Theodor W. Adorno - Stanford Encyclopedia of Philosophy

Theodor W. Adorno


First published Mon May 5, 2003; substantive revision Mon Oct 10, 2011
Theodor W. Adorno was one of the most important philosophers and social critics in Germany after World War II. Although less well known among anglophone philosophers than his contemporary Hans-Georg Gadamer, Adorno had even greater influence on scholars and intellectuals in postwar Germany. In the 1960s he was the most prominent challenger to both Sir Karl Popper's philosophy of science and Martin Heidegger's philosophy of existence. Jürgen Habermas, Germany's foremost social philosopher after 1970, was Adorno's student and assistant. The scope of Adorno's influence stems from the interdisciplinary character of his research and of the Frankfurt School to which he belonged. It also stems from the thoroughness with which he examined Western philosophical traditions, especially from Kant onward, and the radicalness to his critique of contemporary Western society. He was a seminal social philosopher and a leading member of the first generation of Critical Theory.

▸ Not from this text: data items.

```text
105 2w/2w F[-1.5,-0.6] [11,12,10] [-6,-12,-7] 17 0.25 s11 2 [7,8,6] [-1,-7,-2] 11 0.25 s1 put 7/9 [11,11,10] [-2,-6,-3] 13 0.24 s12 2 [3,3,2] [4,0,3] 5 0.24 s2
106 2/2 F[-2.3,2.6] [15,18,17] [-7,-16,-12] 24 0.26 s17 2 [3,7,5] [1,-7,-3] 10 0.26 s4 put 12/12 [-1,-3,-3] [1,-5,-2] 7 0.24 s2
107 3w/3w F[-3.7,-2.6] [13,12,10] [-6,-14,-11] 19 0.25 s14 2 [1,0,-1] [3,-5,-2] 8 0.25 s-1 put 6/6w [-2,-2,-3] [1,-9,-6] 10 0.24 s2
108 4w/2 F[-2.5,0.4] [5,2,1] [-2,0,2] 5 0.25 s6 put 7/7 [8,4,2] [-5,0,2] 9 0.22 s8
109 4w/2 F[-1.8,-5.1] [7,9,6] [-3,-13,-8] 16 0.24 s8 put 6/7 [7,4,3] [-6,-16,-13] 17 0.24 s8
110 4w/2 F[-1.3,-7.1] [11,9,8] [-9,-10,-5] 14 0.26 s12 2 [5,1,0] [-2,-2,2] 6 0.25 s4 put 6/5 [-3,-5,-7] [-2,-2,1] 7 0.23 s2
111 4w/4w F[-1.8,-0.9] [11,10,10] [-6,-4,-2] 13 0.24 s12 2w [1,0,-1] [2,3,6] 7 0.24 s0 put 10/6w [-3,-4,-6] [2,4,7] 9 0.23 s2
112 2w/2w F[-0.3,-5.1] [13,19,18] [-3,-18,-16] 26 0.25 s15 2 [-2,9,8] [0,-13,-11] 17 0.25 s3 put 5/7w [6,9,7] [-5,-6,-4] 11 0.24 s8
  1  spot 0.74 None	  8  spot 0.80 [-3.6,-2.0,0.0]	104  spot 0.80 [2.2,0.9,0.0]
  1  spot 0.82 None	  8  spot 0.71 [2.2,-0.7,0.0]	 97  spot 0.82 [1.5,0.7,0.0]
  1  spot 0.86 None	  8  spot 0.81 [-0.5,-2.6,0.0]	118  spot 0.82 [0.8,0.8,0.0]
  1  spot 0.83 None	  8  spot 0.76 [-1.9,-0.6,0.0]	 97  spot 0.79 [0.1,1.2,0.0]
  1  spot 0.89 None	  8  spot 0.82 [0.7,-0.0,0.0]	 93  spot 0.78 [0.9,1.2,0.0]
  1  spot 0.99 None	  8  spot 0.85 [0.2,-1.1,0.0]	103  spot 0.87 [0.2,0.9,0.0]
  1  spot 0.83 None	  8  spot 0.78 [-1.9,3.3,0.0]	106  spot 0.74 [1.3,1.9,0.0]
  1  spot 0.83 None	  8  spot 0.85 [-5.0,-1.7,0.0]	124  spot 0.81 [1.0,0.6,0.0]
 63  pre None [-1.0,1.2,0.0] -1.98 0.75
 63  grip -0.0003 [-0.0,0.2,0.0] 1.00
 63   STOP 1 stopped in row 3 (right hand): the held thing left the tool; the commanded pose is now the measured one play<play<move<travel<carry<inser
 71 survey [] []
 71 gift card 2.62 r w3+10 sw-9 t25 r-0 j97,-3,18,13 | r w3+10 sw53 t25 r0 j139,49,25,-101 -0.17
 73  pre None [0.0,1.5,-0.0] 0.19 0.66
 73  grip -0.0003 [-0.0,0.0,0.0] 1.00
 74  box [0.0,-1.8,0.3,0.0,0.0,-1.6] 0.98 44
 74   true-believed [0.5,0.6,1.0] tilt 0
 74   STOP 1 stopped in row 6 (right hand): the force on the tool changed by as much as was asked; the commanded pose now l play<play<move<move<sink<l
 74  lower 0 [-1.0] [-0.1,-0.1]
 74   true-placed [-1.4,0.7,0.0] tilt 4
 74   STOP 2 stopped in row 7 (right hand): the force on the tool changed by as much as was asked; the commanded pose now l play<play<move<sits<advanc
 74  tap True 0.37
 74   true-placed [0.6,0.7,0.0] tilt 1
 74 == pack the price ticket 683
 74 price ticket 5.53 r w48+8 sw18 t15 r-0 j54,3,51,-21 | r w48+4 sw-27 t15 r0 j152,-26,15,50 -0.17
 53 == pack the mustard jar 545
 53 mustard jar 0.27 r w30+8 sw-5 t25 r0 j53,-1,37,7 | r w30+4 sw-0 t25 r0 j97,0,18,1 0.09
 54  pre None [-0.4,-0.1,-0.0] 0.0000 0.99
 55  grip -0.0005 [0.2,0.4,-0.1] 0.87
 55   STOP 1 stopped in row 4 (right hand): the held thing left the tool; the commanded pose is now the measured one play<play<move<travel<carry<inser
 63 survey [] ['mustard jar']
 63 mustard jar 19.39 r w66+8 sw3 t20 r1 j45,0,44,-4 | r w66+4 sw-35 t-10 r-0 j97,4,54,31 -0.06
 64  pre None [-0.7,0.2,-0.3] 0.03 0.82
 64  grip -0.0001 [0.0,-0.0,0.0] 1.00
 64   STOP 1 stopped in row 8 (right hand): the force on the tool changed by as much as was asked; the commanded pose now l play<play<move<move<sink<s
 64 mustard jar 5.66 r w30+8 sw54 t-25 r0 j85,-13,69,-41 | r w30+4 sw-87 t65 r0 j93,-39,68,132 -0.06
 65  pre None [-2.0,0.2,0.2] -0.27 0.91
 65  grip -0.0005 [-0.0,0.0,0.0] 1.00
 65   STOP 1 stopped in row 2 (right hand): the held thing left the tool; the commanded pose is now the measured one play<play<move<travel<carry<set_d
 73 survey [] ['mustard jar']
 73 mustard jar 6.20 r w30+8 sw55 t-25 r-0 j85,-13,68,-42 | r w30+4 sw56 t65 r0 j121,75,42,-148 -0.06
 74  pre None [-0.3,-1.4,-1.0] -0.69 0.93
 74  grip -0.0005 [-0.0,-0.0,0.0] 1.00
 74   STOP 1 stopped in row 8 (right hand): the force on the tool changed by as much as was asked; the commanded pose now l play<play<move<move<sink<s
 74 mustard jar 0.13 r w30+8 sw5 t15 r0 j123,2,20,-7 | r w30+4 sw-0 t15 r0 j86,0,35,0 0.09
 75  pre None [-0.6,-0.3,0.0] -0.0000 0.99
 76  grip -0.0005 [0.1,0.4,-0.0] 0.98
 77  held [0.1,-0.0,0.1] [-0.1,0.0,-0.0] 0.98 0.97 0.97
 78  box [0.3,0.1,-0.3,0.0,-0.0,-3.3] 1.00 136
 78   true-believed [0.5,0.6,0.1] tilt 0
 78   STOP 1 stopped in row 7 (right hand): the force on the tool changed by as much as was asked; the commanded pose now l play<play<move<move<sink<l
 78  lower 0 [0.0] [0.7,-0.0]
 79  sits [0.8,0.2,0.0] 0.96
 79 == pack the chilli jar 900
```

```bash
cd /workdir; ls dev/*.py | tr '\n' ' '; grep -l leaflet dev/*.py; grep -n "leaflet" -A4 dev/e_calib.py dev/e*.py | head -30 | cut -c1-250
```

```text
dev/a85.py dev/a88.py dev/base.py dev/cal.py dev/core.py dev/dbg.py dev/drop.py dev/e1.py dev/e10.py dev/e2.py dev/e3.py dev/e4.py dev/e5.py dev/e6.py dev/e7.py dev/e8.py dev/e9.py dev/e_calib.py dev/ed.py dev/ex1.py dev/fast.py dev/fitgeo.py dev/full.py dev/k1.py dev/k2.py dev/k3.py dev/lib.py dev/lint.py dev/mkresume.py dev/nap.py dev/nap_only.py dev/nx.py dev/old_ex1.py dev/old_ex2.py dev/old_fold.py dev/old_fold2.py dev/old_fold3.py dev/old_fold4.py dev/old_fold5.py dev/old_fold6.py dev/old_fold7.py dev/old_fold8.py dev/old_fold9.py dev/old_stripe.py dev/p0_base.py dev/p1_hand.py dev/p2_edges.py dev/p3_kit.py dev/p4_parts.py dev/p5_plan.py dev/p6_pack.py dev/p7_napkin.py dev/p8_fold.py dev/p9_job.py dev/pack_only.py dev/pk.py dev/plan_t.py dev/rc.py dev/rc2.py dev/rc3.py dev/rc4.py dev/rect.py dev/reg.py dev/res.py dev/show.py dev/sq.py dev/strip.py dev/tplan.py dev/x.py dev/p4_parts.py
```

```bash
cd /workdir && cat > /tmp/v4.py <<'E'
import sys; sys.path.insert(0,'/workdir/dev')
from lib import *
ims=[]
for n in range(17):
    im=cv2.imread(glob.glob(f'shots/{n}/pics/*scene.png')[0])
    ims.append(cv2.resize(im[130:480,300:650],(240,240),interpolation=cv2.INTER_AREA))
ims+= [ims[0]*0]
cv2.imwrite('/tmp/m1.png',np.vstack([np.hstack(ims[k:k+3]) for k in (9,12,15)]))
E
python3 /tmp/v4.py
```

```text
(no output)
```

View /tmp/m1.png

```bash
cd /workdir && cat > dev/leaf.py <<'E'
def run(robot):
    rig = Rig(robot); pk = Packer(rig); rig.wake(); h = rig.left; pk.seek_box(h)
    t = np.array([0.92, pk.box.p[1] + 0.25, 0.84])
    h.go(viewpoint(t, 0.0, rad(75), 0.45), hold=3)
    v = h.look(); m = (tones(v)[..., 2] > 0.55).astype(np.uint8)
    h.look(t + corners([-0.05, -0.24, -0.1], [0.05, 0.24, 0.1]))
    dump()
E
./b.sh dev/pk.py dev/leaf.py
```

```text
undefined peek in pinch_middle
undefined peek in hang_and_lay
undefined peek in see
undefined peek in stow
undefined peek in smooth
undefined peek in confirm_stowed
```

Unreliable translations hampered the initial reception of Adorno's published work in English speaking countries. Since the 1990s, however, better translations have appeared, along with newly translated lectures and other posthumous works that are still being published. These materials not only facilitate an emerging assessment of his work in epistemology and ethics but also strengthen an already advanced reception of his work in aesthetics and cultural theory.




1. Biographical Sketch

Born on September 11, 1903 as Theodor Ludwig Wiesengrund, Adorno lived in Frankfurt am Main for the first three decades of his life and the last two (Müller-Doohm 2005, Claussen 2008). He was the only son of a wealthy German wine merchant of assimilated Jewish background and an accomplished musician of Corsican Catholic descent. Adorno studied philosophy with the neo-Kantian Hans Cornelius and music composition with Alban Berg. He completed his Habilitationsschrift on Kierkegaard's aesthetics in 1931, under the supervision of the Christian socialist Paul Tillich. After just two years as a university instructor (Privatdozent), he was expelled by the Nazis, along with other professors of Jewish heritage or on the political left. A few years later he turned his father's surname into a middle initial and adopted “Adorno,” the maternal surname by which he is best known.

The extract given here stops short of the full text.